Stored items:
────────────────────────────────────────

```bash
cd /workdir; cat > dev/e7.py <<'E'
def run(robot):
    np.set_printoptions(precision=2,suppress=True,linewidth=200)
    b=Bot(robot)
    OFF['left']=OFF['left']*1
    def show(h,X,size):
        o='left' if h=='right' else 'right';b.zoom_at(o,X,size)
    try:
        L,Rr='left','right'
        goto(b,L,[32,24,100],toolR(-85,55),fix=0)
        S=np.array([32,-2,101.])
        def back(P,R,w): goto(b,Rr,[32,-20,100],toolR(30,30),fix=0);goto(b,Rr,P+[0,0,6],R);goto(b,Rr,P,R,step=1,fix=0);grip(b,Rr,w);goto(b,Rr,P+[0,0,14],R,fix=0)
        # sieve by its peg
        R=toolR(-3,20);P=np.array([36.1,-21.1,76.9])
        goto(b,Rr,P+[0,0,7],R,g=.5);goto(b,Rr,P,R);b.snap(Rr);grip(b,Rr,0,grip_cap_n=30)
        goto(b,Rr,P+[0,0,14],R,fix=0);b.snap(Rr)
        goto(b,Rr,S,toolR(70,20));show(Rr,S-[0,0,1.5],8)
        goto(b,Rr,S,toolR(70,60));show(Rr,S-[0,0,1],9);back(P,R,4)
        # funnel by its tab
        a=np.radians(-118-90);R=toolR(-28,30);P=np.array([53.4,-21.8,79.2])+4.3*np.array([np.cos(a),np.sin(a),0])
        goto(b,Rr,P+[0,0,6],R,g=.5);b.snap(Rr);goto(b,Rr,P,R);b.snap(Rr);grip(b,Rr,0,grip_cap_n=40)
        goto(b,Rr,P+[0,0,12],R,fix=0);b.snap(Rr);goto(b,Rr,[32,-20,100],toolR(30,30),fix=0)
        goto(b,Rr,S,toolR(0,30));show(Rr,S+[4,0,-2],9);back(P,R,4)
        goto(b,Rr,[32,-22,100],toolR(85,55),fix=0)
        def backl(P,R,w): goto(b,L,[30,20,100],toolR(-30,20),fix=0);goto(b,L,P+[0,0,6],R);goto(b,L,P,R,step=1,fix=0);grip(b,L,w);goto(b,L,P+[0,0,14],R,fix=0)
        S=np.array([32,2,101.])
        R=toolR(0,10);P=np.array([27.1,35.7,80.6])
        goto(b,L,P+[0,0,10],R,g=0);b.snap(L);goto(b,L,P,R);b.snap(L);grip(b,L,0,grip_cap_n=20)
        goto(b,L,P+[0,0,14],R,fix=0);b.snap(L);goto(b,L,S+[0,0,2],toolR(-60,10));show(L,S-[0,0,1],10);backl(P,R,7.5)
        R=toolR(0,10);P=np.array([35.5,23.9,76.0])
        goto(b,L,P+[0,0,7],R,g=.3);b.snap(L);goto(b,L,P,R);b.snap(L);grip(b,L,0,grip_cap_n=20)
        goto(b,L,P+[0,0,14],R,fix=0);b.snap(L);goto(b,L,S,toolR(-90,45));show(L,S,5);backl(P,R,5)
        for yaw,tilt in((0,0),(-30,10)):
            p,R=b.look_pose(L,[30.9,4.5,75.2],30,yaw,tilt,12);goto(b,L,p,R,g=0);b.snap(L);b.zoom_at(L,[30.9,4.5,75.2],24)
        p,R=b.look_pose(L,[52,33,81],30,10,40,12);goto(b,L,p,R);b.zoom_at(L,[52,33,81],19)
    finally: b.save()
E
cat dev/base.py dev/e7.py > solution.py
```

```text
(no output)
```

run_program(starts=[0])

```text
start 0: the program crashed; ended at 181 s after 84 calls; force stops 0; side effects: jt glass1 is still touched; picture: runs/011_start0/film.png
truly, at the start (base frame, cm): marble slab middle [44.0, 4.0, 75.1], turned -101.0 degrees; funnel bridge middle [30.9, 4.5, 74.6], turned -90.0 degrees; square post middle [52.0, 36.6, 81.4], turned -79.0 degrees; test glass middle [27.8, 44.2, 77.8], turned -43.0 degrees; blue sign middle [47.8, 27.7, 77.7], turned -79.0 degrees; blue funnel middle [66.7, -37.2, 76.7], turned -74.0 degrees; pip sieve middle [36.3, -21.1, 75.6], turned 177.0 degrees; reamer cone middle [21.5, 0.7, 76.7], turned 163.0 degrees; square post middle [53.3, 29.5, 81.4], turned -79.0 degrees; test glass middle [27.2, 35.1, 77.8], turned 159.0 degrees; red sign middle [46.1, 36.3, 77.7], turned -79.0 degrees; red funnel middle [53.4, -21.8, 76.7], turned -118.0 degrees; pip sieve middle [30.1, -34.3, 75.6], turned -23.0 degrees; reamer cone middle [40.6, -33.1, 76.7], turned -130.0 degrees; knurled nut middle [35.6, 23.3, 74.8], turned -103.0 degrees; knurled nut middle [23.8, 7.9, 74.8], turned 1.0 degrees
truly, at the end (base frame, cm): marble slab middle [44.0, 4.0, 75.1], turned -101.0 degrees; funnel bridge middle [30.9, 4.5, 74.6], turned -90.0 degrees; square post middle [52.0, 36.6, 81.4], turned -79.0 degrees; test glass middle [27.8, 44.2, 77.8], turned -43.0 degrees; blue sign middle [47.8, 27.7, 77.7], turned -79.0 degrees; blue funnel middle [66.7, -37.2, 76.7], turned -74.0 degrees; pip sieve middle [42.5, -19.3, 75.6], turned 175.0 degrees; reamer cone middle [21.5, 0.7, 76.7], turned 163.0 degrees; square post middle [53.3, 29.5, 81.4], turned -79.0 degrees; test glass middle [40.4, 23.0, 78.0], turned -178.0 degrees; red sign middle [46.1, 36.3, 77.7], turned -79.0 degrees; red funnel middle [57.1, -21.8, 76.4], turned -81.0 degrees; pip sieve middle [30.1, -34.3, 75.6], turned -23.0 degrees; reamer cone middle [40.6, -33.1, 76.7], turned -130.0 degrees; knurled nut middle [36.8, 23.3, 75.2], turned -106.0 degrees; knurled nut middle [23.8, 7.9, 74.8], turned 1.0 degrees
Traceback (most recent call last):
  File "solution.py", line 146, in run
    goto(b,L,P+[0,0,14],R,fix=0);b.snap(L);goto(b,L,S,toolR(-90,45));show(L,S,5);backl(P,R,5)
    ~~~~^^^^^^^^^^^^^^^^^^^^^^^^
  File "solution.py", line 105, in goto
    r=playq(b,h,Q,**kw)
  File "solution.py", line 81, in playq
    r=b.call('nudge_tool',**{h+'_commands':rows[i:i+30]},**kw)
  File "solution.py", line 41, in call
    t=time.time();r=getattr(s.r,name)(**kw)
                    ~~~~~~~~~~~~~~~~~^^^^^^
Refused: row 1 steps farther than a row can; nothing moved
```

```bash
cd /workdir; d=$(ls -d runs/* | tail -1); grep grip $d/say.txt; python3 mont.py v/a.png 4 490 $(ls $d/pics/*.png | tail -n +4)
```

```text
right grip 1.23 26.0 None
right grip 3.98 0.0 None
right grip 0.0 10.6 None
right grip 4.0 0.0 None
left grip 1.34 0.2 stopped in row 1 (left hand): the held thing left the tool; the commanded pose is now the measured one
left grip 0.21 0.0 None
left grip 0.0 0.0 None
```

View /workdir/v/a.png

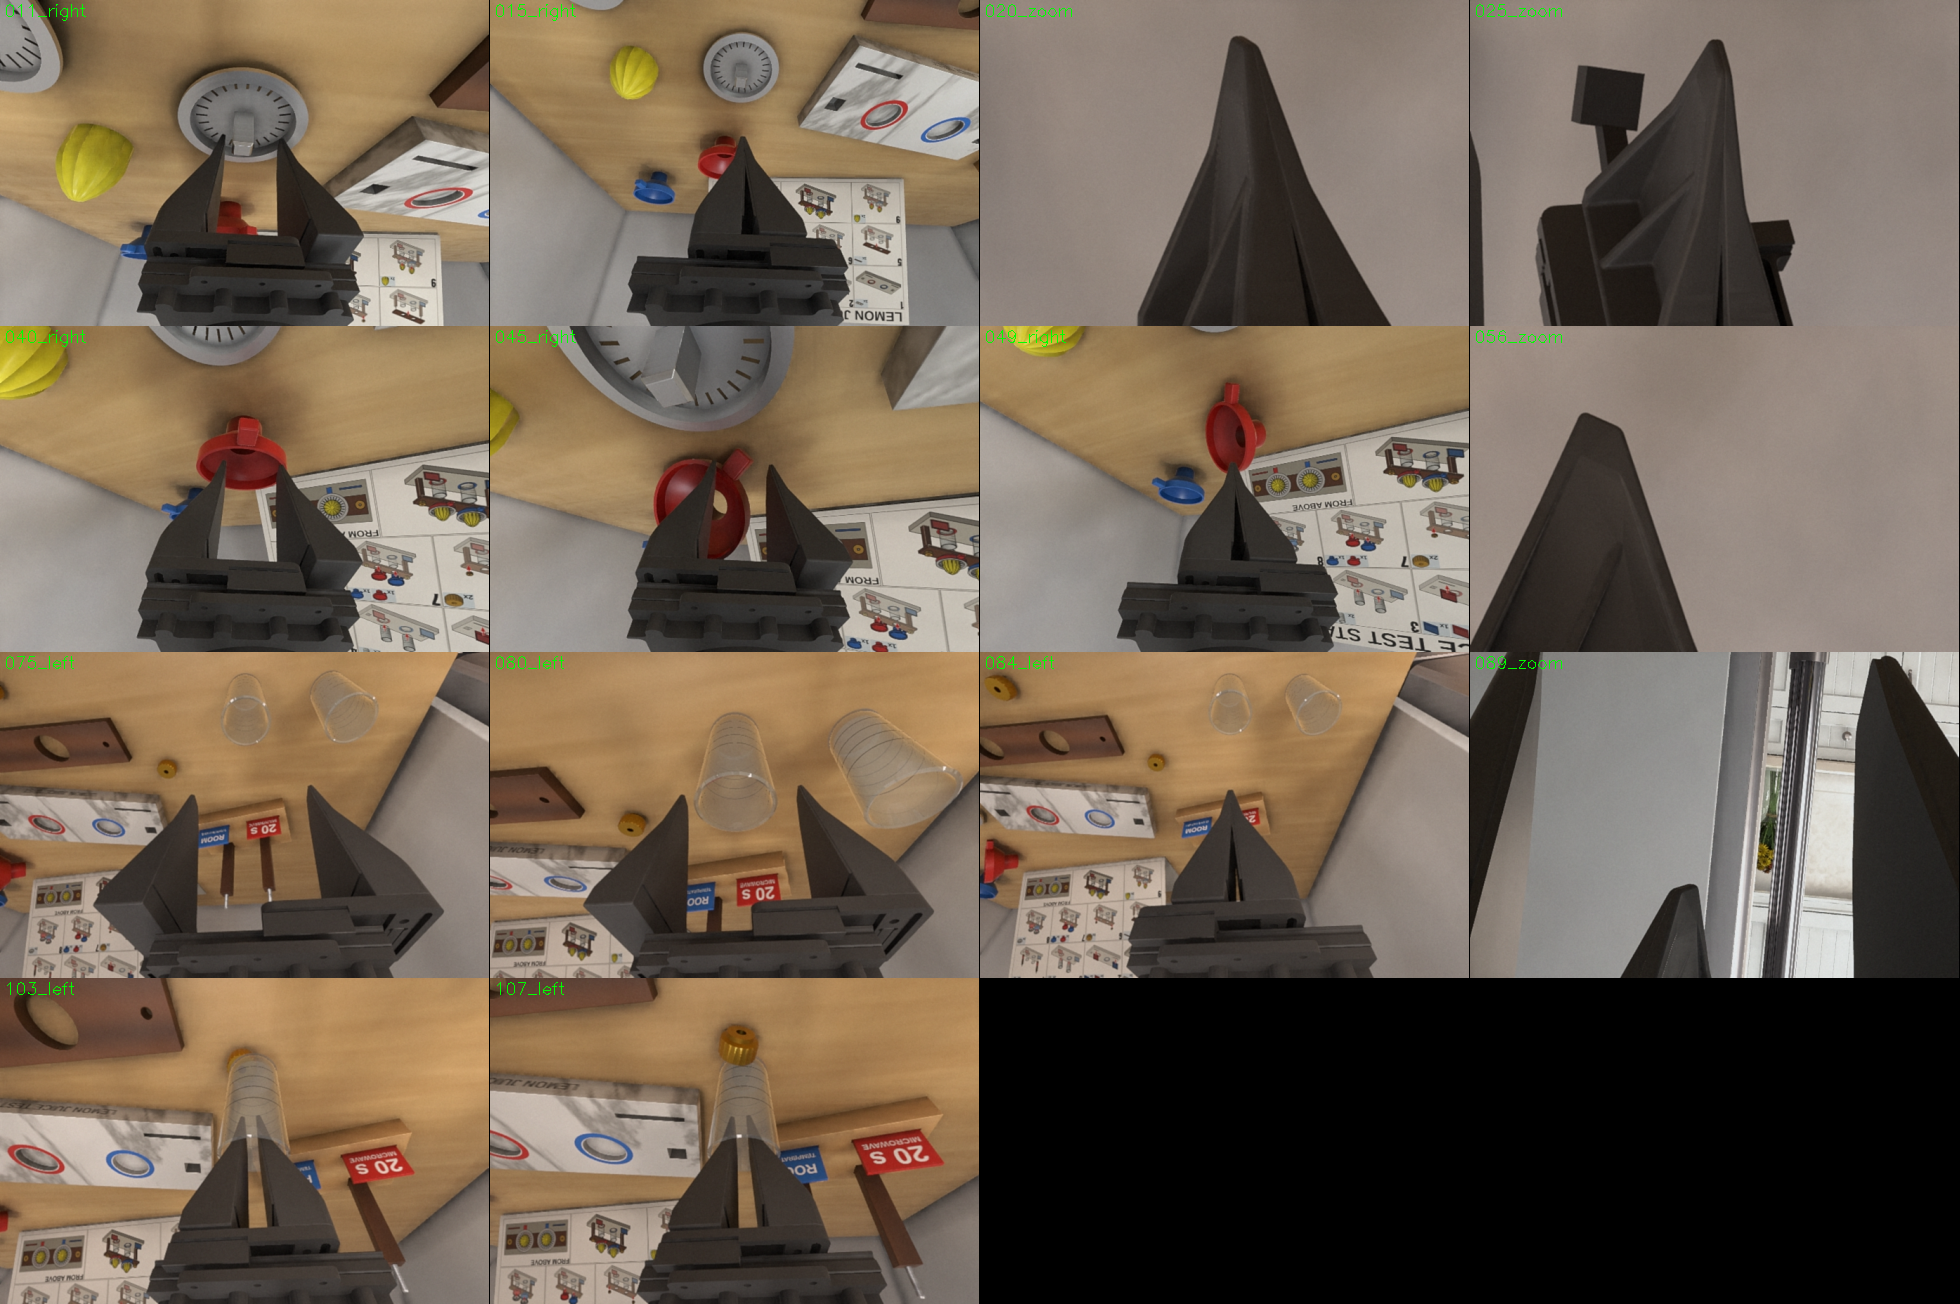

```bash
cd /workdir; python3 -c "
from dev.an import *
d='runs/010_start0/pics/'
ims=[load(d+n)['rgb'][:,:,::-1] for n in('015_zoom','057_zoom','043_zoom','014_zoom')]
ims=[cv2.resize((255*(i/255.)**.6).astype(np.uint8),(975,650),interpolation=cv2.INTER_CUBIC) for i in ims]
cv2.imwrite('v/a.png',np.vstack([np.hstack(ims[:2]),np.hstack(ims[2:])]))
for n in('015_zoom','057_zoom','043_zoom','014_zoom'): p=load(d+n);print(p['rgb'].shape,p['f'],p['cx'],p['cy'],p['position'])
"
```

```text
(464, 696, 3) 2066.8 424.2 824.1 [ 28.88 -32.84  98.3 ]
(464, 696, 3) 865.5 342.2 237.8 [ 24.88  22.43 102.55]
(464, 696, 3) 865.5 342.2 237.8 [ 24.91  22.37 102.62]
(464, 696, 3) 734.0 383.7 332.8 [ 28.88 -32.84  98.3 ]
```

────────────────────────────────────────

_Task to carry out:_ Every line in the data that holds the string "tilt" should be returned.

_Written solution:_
        for yaw,tilt in((0,0),(-30,10)):
            p,R=b.look_pose(L,[30.9,4.5,75.2],30,yaw,tilt,12);goto(b,L,p,R,g=0);b.snap(L);b.zoom_at(L,[30.9,4.5,75.2],24)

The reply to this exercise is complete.